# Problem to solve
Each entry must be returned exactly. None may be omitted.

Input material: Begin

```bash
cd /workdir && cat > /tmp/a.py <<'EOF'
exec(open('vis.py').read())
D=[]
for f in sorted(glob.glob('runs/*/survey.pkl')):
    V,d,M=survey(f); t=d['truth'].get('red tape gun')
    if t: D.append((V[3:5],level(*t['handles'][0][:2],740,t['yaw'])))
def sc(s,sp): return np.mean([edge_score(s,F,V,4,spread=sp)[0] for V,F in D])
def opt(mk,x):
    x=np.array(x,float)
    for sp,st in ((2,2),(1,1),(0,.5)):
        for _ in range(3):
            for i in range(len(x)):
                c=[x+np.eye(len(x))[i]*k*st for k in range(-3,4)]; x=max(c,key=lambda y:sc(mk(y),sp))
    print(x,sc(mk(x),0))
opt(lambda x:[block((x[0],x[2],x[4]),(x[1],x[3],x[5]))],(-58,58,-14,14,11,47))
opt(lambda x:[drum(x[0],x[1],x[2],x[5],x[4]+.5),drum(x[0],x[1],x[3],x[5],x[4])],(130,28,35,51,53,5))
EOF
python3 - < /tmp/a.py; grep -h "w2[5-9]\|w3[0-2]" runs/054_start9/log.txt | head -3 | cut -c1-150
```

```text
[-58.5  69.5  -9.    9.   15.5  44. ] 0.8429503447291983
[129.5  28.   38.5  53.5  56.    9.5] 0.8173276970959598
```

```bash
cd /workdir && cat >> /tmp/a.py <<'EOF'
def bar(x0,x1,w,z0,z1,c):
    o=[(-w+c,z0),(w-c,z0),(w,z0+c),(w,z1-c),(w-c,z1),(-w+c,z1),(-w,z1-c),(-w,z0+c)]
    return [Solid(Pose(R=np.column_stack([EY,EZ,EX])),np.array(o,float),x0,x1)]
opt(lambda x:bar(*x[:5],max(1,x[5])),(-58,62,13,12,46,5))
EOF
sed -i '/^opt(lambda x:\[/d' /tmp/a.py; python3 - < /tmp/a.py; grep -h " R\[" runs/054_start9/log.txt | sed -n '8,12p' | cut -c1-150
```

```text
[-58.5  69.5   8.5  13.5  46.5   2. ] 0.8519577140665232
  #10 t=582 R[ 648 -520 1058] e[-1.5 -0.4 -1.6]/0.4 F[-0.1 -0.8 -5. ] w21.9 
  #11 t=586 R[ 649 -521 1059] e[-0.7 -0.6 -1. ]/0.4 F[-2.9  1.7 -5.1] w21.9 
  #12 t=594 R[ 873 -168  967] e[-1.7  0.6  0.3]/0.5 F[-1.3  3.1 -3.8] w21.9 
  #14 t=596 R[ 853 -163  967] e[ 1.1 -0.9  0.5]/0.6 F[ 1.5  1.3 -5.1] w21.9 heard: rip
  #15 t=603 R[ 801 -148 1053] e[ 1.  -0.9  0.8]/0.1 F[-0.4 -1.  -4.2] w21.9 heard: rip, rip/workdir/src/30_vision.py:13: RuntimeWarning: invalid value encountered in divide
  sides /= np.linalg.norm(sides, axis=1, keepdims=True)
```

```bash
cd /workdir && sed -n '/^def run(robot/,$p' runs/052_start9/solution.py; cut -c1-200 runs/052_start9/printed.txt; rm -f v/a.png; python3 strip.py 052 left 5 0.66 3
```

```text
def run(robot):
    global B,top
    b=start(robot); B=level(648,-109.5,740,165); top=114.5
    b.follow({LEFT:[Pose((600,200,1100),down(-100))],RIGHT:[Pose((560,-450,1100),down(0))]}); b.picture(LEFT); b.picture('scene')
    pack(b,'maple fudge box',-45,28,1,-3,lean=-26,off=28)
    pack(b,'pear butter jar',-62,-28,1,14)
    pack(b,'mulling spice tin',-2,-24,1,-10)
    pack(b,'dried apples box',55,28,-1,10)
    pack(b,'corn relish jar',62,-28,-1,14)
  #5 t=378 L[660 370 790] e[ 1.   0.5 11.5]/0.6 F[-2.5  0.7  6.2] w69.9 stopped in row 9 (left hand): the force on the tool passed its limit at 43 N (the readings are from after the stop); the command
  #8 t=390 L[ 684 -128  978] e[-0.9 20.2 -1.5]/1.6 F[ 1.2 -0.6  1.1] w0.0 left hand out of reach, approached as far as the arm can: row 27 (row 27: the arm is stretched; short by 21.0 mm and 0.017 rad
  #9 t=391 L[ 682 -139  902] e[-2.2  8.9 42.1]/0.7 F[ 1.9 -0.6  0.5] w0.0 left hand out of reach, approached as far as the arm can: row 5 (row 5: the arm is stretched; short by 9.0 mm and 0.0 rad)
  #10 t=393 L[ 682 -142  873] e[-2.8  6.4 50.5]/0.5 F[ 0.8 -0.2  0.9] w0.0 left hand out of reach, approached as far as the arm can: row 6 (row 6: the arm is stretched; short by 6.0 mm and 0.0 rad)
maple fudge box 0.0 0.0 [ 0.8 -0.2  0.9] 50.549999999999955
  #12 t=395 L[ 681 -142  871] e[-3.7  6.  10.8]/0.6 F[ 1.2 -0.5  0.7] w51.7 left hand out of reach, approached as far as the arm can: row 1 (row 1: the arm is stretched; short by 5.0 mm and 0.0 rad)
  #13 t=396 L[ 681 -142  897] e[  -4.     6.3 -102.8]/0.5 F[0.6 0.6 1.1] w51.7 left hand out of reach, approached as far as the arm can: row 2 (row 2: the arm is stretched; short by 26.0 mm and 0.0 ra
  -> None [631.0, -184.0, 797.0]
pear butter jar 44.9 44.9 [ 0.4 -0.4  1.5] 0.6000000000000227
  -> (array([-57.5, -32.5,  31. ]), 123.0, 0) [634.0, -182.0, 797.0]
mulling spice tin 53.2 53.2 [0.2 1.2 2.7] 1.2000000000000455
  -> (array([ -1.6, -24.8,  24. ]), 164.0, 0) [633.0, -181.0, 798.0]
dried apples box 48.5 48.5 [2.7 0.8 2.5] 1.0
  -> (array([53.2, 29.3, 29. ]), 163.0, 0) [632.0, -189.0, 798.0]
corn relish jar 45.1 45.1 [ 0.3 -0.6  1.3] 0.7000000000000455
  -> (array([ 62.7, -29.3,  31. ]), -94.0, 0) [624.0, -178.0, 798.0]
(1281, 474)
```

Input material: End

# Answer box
```bash
cd /workdir && cat > /tmp/a.py <<'EOF'
exec(open('vis.py').read())
D=[]
for f in sorted(glob.glob('runs/*/survey.pkl')):
    V,d,M=survey(f); t=d['truth'].get('red tape gun')
    if t: D.append((V[3:5],level(*t['handles'][0][:2],740,t['yaw'])))
def sc(s,sp): return np.mean([edge_score(s,F,V,4,spread=sp)[0] for V,F in D])
def opt(mk,x):
    x=np.array(x,float)
    for sp,st in ((2,2),(1,1),(0,.5)):
        for _ in range(3):
            for i in range(len(x)):
                c=[x+np.eye(len(x))[i]*k*st for k in range(-3,4)]; x=max(c,key=lambda y:sc(mk(y),sp))
    print(x,sc(mk(x),0))
opt(lambda x:[block((x[0],x[2],x[4]),(x[1],x[3],x[5]))],(-58,58,-14,14,11,47))
opt(lambda x:[drum(x[0],x[1],x[2],x[5],x[4]+.5),drum(x[0],x[1],x[3],x[5],x[4])],(130,28,35,51,53,5))
EOF
python3 - < /tmp/a.py; grep -h "w2[5-9]\|w3[0-2]" runs/054_start9/log.txt | head -3 | cut -c1-150
```

```text
[-58.5  69.5  -9.    9.   15.5  44. ] 0.8429503447291983
[129.5  28.   38.5  53.5  56.    9.5] 0.8173276970959598
```

```bash
cd /workdir && cat >> /tmp/a.py <<'EOF'
def bar(x0,x1,w,z0,z1,c):
    o=[(-w+c,z0),(w-c,z0),(w,z0+c),(w,z1-c),(w-c,z1),(-w+c,z1),(-w,z1-c),(-w,z0+c)]
    return [Solid(Pose(R=np.column_stack([EY,EZ,EX])),np.array(o,float),x0,x1)]
opt(lambda x:bar(*x[:5],max(1,x[5])),(-58,62,13,12,46,5))
EOF
sed -i '/^opt(lambda x:\[/d' /tmp/a.py; python3 - < /tmp/a.py; grep -h " R\[" runs/054_start9/log.txt | sed -n '8,12p' | cut -c1-150
```

```text
[-58.5  69.5   8.5  13.5  46.5   2. ] 0.8519577140665232
  #10 t=582 R[ 648 -520 1058] e[-1.5 -0.4 -1.6]/0.4 F[-0.1 -0.8 -5. ] w21.9 
  #11 t=586 R[ 649 -521 1059] e[-0.7 -0.6 -1. ]/0.4 F[-2.9  1.7 -5.1] w21.9 
  #12 t=594 R[ 873 -168  967] e[-1.7  0.6  0.3]/0.5 F[-1.3  3.1 -3.8] w21.9 
  #14 t=596 R[ 853 -163  967] e[ 1.1 -0.9  0.5]/0.6 F[ 1.5  1.3 -5.1] w21.9 heard: rip
  #15 t=603 R[ 801 -148 1053] e[ 1.  -0.9  0.8]/0.1 F[-0.4 -1.  -4.2] w21.9 heard: rip, rip/workdir/src/30_vision.py:13: RuntimeWarning: invalid value encountered in divide
  sides /= np.linalg.norm(sides, axis=1, keepdims=True)
```

```bash
cd /workdir && sed -n '/^def run(robot/,$p' runs/052_start9/solution.py; cut -c1-200 runs/052_start9/printed.txt; rm -f v/a.png; python3 strip.py 052 left 5 0.66 3
```

```text
def run(robot):
    global B,top
    b=start(robot); B=level(648,-109.5,740,165); top=114.5
    b.follow({LEFT:[Pose((600,200,1100),down(-100))],RIGHT:[Pose((560,-450,1100),down(0))]}); b.picture(LEFT); b.picture('scene')
    pack(b,'maple fudge box',-45,28,1,-3,lean=-26,off=28)
    pack(b,'pear butter jar',-62,-28,1,14)
    pack(b,'mulling spice tin',-2,-24,1,-10)
    pack(b,'dried apples box',55,28,-1,10)
    pack(b,'corn relish jar',62,-28,-1,14)
  #5 t=378 L[660 370 790] e[ 1.   0.5 11.5]/0.6 F[-2.5  0.7  6.2] w69.9 stopped in row 9 (left hand): the force on the tool passed its limit at 43 N (the readings are from after the stop); the command
  #8 t=390 L[ 684 -128  978] e[-0.9 20.2 -1.5]/1.6 F[ 1.2 -0.6  1.1] w0.0 left hand out of reach, approached as far as the arm can: row 27 (row 27: the arm is stretched; short by 21.0 mm and 0.017 rad
  #9 t=391 L[ 682 -139  902] e[-2.2  8.9 42.1]/0.7 F[ 1.9 -0.6  0.5] w0.0 left hand out of reach, approached as far as the arm can: row 5 (row 5: the arm is stretched; short by 9.0 mm and 0.0 rad)
  #10 t=393 L[ 682 -142  873] e[-2.8  6.4 50.5]/0.5 F[ 0.8 -0.2  0.9] w0.0 left hand out of reach, approached as far as the arm can: row 6 (row 6: the arm is stretched; short by 6.0 mm and 0.0 rad)
maple fudge box 0.0 0.0 [ 0.8 -0.2  0.9] 50.549999999999955
  #12 t=395 L[ 681 -142  871] e[-3.7  6.  10.8]/0.6 F[ 1.2 -0.5  0.7] w51.7 left hand out of reach, approached as far as the arm can: row 1 (row 1: the arm is stretched; short by 5.0 mm and 0.0 rad)
  #13 t=396 L[ 681 -142  897] e[  -4.     6.3 -102.8]/0.5 F[0.6 0.6 1.1] w51.7 left hand out of reach, approached as far as the arm can: row 2 (row 2: the arm is stretched; short by 26.0 mm and 0.0 ra
  -> None [631.0, -184.0, 797.0]
pear butter jar 44.9 44.9 [ 0.4 -0.4  1.5] 0.6000000000000227
  -> (array([-57.5, -32.5,  31. ]), 123.0, 0) [634.0, -182.0, 797.0]
mulling spice tin 53.2 53.2 [0.2 1.2 2.7] 1.2000000000000455
  -> (array([ -1.6, -24.8,  24. ]), 164.0, 0) [633.0, -181.0, 798.0]
dried apples box 48.5 48.5 [2.7 0.8 2.5] 1.0
  -> (array([53.2, 29.3, 29. ]), 163.0, 0) [632.0, -189.0, 798.0]
corn relish jar 45.1 45.1 [ 0.3 -0.6  1.3] 0.7000000000000455
  -> (array([ 62.7, -29.3,  31. ]), -94.0, 0) [624.0, -178.0, 798.0]
(1281, 474)
```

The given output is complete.